Going Rogue: Circumventing Your Company’s Internal Investigation Process to Identify a Whistleblower Will Cost You
The CEO of Barclays risks losing his 1.6 million-dollar bonus for launching his own personal investigation to identify the company whistleblower who wrote two anonymous letters about his colleague to the Barclays’s Board of Directors. In the letters—sent in 2016 through the firm’s whistleblower program—the employee raised concerns about a recent senior-level recruit and Barclays’s process for hiring the person. CEO Jes Staley learned of the letters and twice enlisted the help of the bank’s security team to find the author. Even though Staley failed to ID the whistleblower, his conduct violated key laws protecting whistleblowers’ anonymity and prompted a swift response from British regulators.

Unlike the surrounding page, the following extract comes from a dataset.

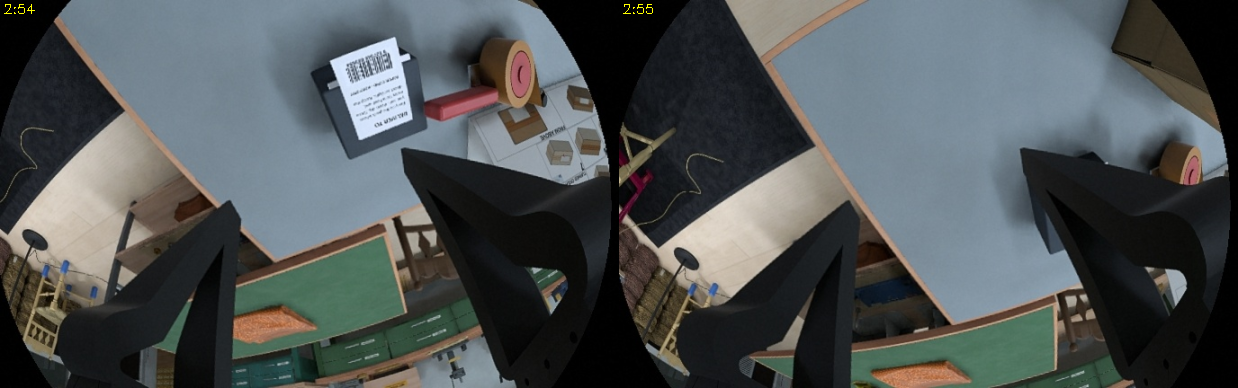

In April 2017, Britain’s Financial Conduct Authority (FCA) and Prudential Regulation Authority (PRA) launched their own investigations into Barclays and Staley, treating Staley’s conduct as a whistleblowing incident. FCA and PRA rules zealously protect the identity of whistleblowers to encourage employees to come forward.
Barclays also launched its own independent investigation, hiring an external law firm to review Staley’s motivations. The firm found that Mr. Staley “honestly, but mistakenly, believed that it was permissible to identify the author of the letter.” In an April apology email to Barclays’s employees, Mr. Staley admitted the mistake and explained that he launched the investigation because he felt the anonymous letter contained an unfair personal attack on a colleague. This May, Mr. Staley again acknowledged his mistake and apologized to the bank’s shareholders, although the apology reportedly received a lukewarm reception.
Apart from the financial consequences, the Board plans to issue a formal reprimand to Mr. Staley. The regulatory investigation is still underway and will probably take several months to complete. Thus, it remains to be seen whether Barclays’s decision to admonish and hit its CEO in the pocket will appease regulators or Barclays’s shareholders. Staley’s mistake could cost him his job and slap Barclays with a heavy fine.
The Barclays/Staley investigation reaffirms that whistleblowers serve an important—and legally-protected—function as law enforcement’s “boots on the ground” within an industry. As such, a whistleblower’s anonymity must be zealously guarded. While UK regulations serve as the legal backdrop in this investigation, the Dodd-Frank Wall Street Reform and Consumer Protection Act contains similar, and in some ways more stringent, whistleblower anonymity protections.
Thus, Mr. Staley’s experience offers three key lessons for CEOs and companies everywhere:
- Don’t act in ways that could be construed as meddling with your company’s internal investigation of conduct reported through its whistleblower program.
- Ignorance of an industry regulation’s anonymity requirements is no defense in regulatory investigations.
- At all events, do not take matters into your own hands and launch an investigation outside your company’s whistleblower reporting program.